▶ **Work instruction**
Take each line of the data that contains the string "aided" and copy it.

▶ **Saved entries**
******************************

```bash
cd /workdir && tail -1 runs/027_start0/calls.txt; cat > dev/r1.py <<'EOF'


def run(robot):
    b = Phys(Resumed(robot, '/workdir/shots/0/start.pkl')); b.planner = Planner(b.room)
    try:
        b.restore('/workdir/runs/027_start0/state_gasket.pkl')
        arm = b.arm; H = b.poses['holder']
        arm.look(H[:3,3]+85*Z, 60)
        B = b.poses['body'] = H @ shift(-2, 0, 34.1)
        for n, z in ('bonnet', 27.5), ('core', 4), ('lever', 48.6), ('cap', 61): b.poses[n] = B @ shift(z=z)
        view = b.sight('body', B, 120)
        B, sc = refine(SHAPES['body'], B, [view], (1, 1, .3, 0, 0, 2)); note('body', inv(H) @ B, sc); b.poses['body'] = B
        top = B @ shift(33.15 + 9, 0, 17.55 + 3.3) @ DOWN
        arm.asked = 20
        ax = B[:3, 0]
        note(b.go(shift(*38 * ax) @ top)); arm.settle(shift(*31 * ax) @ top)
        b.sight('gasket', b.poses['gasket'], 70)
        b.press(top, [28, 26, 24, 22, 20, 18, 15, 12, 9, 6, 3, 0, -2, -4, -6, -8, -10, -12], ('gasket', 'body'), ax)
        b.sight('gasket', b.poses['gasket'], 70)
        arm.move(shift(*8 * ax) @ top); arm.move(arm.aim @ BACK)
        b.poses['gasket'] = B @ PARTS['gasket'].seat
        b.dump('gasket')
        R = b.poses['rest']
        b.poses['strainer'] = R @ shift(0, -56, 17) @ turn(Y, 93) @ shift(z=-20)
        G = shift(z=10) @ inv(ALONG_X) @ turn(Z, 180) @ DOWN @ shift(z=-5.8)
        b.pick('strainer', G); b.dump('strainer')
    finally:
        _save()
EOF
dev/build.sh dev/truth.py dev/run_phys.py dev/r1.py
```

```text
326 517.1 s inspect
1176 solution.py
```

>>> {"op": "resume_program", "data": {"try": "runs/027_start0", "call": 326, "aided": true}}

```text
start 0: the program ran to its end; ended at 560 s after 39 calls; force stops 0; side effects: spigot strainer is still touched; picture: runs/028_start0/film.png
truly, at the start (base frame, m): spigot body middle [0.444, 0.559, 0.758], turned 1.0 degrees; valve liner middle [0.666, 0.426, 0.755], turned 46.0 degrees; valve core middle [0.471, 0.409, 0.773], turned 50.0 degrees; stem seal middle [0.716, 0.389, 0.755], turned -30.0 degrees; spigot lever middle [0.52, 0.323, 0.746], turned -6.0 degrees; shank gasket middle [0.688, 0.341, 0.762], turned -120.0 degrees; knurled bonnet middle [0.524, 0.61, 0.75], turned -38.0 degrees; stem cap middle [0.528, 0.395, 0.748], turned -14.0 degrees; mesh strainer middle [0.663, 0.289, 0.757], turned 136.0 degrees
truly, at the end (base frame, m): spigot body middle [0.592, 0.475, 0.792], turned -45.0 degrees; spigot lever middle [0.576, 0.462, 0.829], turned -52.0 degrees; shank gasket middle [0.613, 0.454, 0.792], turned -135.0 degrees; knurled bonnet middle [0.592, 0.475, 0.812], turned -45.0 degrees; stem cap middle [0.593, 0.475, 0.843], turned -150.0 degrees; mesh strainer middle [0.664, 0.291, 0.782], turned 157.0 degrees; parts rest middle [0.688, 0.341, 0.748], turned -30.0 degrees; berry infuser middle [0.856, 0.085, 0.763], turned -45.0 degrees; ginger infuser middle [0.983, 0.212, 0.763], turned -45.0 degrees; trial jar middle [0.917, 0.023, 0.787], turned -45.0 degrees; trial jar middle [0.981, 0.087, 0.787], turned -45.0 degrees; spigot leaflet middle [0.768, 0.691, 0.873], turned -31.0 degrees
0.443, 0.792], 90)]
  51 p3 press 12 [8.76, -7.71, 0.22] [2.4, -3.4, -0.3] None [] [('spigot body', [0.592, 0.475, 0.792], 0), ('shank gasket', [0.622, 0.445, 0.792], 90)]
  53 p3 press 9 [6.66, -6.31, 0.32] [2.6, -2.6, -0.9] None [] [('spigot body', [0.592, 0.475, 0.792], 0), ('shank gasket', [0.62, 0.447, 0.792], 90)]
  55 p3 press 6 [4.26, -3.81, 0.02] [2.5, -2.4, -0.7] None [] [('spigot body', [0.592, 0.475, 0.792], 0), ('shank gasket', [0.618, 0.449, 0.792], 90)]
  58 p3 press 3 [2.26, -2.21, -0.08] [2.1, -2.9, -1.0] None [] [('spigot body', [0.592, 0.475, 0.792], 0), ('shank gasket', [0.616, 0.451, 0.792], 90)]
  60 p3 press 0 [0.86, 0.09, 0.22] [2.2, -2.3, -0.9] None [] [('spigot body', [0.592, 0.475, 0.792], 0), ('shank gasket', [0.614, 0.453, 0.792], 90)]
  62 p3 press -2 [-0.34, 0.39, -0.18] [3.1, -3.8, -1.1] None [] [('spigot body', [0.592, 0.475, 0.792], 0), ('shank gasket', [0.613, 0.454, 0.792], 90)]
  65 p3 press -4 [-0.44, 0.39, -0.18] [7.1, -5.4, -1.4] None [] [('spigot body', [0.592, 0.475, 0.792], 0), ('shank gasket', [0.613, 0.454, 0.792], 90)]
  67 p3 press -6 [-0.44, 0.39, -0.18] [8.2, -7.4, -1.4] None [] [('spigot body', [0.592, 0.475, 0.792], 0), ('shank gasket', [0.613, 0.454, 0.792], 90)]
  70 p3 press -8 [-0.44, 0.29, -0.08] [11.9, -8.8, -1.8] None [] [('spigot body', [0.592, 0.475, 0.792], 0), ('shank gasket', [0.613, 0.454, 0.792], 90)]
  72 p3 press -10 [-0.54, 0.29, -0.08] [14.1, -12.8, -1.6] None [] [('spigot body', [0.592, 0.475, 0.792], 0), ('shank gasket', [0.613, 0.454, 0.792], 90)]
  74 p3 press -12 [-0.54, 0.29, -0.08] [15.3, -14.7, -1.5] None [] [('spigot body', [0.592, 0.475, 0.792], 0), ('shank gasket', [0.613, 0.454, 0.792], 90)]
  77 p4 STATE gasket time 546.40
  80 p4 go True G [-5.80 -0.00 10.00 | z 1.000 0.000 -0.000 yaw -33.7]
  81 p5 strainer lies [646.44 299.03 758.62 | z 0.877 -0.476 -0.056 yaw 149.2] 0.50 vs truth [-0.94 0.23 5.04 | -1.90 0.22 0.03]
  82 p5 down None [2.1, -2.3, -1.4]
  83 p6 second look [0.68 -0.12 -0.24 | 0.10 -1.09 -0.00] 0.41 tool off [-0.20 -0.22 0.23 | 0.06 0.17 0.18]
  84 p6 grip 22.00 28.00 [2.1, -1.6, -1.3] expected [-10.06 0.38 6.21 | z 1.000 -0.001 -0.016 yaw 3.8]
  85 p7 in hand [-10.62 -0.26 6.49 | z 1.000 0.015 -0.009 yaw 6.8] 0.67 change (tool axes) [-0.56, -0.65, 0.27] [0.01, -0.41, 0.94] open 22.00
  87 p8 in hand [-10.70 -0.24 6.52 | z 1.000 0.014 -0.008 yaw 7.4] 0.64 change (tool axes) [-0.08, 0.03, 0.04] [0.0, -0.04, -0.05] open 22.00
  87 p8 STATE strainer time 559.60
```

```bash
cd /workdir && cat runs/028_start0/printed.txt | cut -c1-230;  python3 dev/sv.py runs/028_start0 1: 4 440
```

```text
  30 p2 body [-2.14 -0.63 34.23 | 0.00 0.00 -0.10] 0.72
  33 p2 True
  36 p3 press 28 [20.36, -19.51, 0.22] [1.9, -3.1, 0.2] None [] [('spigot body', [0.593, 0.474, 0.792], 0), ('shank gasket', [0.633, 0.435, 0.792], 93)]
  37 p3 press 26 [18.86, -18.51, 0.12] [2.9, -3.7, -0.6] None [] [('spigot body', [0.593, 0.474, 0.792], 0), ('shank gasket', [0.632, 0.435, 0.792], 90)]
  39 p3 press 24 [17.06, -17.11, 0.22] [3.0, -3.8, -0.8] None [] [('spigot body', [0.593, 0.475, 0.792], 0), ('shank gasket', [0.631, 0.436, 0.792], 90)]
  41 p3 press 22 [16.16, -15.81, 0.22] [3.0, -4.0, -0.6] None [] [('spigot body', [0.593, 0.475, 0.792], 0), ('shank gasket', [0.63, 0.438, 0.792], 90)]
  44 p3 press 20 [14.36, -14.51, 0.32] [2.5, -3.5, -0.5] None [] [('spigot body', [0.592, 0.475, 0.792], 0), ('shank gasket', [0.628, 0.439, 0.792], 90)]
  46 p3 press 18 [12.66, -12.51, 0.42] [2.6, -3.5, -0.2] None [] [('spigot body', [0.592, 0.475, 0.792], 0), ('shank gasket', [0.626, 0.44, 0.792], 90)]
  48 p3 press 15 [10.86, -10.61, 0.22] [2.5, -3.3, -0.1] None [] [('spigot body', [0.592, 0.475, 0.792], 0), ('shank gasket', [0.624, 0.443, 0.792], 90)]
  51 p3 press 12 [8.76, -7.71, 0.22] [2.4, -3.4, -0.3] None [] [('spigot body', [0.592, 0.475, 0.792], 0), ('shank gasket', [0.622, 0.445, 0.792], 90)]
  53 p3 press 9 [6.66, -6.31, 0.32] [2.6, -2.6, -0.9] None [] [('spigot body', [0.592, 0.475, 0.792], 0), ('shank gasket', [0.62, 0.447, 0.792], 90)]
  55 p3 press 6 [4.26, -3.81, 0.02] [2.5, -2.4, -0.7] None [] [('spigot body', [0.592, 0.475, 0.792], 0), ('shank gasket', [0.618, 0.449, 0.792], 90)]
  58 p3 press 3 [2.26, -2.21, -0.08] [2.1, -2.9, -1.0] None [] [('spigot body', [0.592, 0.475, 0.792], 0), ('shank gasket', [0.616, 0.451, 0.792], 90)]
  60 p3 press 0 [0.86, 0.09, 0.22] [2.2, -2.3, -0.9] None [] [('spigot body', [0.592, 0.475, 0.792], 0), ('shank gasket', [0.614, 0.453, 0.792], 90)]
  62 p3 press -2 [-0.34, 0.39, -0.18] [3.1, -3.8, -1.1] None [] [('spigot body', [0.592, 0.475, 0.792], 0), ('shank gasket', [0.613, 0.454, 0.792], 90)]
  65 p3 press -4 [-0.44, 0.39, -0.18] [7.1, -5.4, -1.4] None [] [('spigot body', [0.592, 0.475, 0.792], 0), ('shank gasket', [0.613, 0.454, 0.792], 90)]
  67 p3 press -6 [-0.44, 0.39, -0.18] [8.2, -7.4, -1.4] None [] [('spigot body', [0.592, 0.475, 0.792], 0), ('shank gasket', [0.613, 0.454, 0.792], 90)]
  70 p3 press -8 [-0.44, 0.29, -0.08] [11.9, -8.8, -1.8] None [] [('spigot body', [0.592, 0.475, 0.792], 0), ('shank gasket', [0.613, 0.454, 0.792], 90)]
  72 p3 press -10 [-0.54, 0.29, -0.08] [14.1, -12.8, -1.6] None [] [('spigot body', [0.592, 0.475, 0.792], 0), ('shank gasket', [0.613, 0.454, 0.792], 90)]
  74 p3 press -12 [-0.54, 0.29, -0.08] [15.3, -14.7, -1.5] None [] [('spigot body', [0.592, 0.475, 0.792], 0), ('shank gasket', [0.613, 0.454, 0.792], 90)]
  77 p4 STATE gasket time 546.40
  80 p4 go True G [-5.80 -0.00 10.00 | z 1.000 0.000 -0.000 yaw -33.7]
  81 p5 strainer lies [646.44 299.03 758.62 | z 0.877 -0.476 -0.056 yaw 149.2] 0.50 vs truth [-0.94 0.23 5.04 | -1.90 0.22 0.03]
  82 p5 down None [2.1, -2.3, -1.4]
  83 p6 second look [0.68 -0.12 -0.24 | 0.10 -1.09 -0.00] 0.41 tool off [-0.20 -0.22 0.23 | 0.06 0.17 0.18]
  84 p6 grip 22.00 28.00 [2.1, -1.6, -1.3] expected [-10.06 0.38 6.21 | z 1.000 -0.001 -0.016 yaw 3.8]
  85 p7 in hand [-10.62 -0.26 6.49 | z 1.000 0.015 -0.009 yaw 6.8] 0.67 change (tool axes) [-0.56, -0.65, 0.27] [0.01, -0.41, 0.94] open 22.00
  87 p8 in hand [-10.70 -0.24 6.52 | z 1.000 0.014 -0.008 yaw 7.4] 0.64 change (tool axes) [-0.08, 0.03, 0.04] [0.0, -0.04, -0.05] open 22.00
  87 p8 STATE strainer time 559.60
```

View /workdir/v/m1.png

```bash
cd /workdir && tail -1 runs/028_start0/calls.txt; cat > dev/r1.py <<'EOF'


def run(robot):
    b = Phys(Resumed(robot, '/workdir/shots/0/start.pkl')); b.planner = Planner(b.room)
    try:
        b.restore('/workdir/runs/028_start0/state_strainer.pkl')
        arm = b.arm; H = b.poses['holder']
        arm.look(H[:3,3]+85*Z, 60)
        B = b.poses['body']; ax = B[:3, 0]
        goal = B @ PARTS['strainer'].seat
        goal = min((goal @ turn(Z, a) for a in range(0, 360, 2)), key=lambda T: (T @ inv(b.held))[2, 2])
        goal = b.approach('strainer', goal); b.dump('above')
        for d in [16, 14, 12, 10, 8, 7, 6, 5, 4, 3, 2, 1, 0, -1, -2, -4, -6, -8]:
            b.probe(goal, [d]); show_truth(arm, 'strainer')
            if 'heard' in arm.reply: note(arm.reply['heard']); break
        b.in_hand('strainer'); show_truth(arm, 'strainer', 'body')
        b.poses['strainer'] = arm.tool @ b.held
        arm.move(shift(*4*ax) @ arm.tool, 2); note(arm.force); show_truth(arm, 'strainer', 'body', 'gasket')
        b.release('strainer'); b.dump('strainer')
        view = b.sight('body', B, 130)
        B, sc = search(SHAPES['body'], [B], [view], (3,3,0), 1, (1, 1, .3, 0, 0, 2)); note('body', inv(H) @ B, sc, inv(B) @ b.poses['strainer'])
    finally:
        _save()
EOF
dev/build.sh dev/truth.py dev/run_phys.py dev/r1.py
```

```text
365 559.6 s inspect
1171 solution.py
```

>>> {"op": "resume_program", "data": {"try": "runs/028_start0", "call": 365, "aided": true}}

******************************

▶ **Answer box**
>>> {"op": "resume_program", "data": {"try": "runs/027_start0", "call": 326, "aided": true}}
>>> {"op": "resume_program", "data": {"try": "runs/028_start0", "call": 365, "aided": true}}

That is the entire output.